The learned default is a small table, one row per (target_field, doctype, optional sub-conditions). Each row tracks the candidate values the system has tried, the user’s votes (explicit Yes / No, or implicit when the user accepts the answer without correction), and a confidence band.

The update rules:

  • Explicit user agreement: the user clicks Yes on a proposed default. The default’s vote count increments. Confidence rises.
  • Implicit acceptance: the system applies a default silently, the answer is correct (downstream eval signal from the per-failure-mode evaluation layer), no correction in the conversation. Counted as a soft +1.
  • Explicit disagreement: the user says No or corrects. The default’s vote count for the proposed value drops, and the candidate the user named gains.
  • Failure detection: the default’s candidate value returns null from the schema. Counted as a stratification signal, not a vote drop, because the value might be right for some contracts and wrong for others.

The confidence determines whether the system asks or just applies. Below 0.6, always ask. Above 0.85, always apply silently. Between the two thresholds, ask occasionally to refresh the signal.

from typing import Literal
from datetime import datetime

Signal = Literal["explicit_yes", "explicit_no", "implicit_ok", "failure"]
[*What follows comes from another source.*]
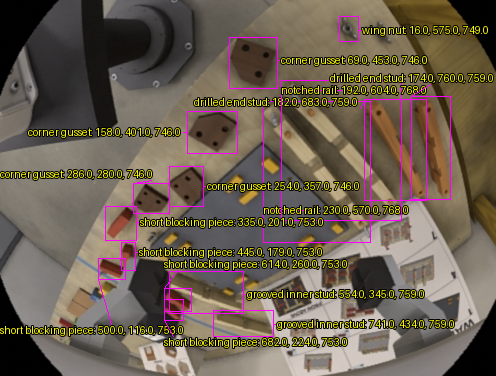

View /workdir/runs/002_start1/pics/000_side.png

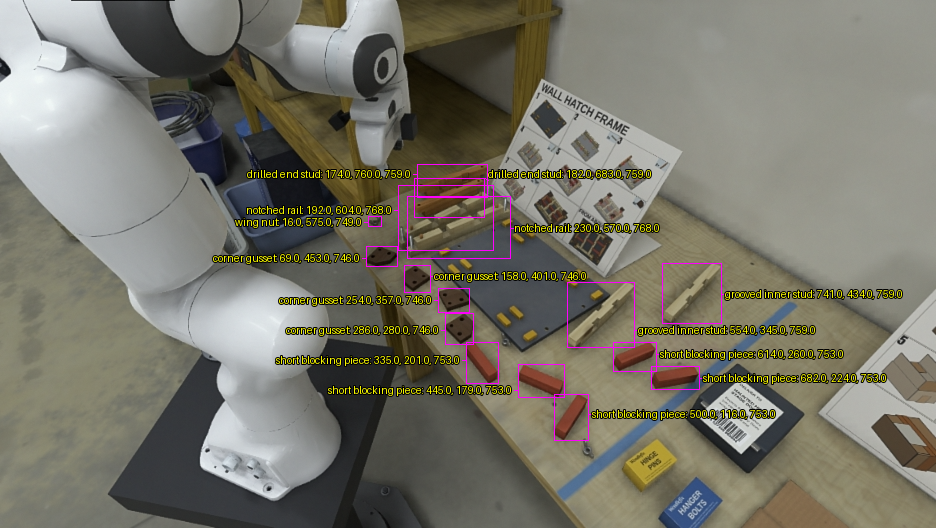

def update(default: ClarificationDefault, value: str, signal: Signal) -> ClarificationDefault:
    """One vote on a ClarificationDefault row, returns a new row."""
    votes = dict(default.candidate_votes)
    if signal == "explicit_yes":   votes[value] = votes.get(value, 0) + 1.0
    elif signal == "explicit_no":  votes[value] = votes.get(value, 0) - 1.0
    elif signal == "implicit_ok":  votes[value] = votes.get(value, 0) + 0.5
    # "failure": no vote change, only a stratification candidate
    n_new = default.sample_size + 1
    top = max(votes.values()) if votes else 0.0
    confidence_new = max(0.0, top) / n_new
    return default.model_copy(update={
        "candidate_votes": votes,
        "confidence": confidence_new,
        "sample_size": n_new,
        "last_refreshed": datetime.now(),
    })

def gate(default: ClarificationDefault) -> Literal["apply", "ask_occasionally", "ask"]:
    """Per-row gate: confidence < 0.6 always asks; > 0.85 applies; in between, refresh."""
    if default.confidence > 0.85: return "apply"
    if default.confidence < 0.60: return "ask"
    return "ask_occasionally"

The discipline that matters: every clarification asked and every default applied lands on the audit surface. The clarification fires as a row on the storage layer’s query_log (alongside the user’s question, the model version, and the dispatch decision). The default-application records both the default value used and the ClarificationDefault table row ID at the timestamp of the request, so the audit trail can reconstruct exactly how the system arrived at any given answer — including which learned default was in effect and how confident it was at the time.